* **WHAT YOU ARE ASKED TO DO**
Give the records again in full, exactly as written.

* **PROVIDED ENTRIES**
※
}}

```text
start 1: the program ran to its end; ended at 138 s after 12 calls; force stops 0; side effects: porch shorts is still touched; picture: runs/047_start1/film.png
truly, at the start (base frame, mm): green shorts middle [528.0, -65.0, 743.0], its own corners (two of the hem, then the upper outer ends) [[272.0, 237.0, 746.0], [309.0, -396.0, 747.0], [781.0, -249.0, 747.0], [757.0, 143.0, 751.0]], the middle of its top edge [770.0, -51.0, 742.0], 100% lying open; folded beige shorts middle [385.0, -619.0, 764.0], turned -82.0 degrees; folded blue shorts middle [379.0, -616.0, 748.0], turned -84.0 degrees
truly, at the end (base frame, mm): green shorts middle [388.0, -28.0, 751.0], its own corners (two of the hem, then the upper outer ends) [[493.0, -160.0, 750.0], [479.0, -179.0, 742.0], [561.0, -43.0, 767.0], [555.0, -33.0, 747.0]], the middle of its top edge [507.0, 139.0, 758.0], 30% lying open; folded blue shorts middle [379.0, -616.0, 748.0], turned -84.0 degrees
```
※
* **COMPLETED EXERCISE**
}}

```text
start 1: the program ran to its end; ended at 138 s after 12 calls; force stops 0; side effects: porch shorts is still touched; picture: runs/047_start1/film.png
truly, at the start (base frame, mm): green shorts middle [528.0, -65.0, 743.0], its own corners (two of the hem, then the upper outer ends) [[272.0, 237.0, 746.0], [309.0, -396.0, 747.0], [781.0, -249.0, 747.0], [757.0, 143.0, 751.0]], the middle of its top edge [770.0, -51.0, 742.0], 100% lying open; folded beige shorts middle [385.0, -619.0, 764.0], turned -82.0 degrees; folded blue shorts middle [379.0, -616.0, 748.0], turned -84.0 degrees
truly, at the end (base frame, mm): green shorts middle [388.0, -28.0, 751.0], its own corners (two of the hem, then the upper outer ends) [[493.0, -160.0, 750.0], [479.0, -179.0, 742.0], [561.0, -43.0, 767.0], [555.0, -33.0, 747.0]], the middle of its top edge [507.0, 139.0, 758.0], 30% lying open; folded blue shorts middle [379.0, -616.0, 748.0], turned -84.0 degrees
```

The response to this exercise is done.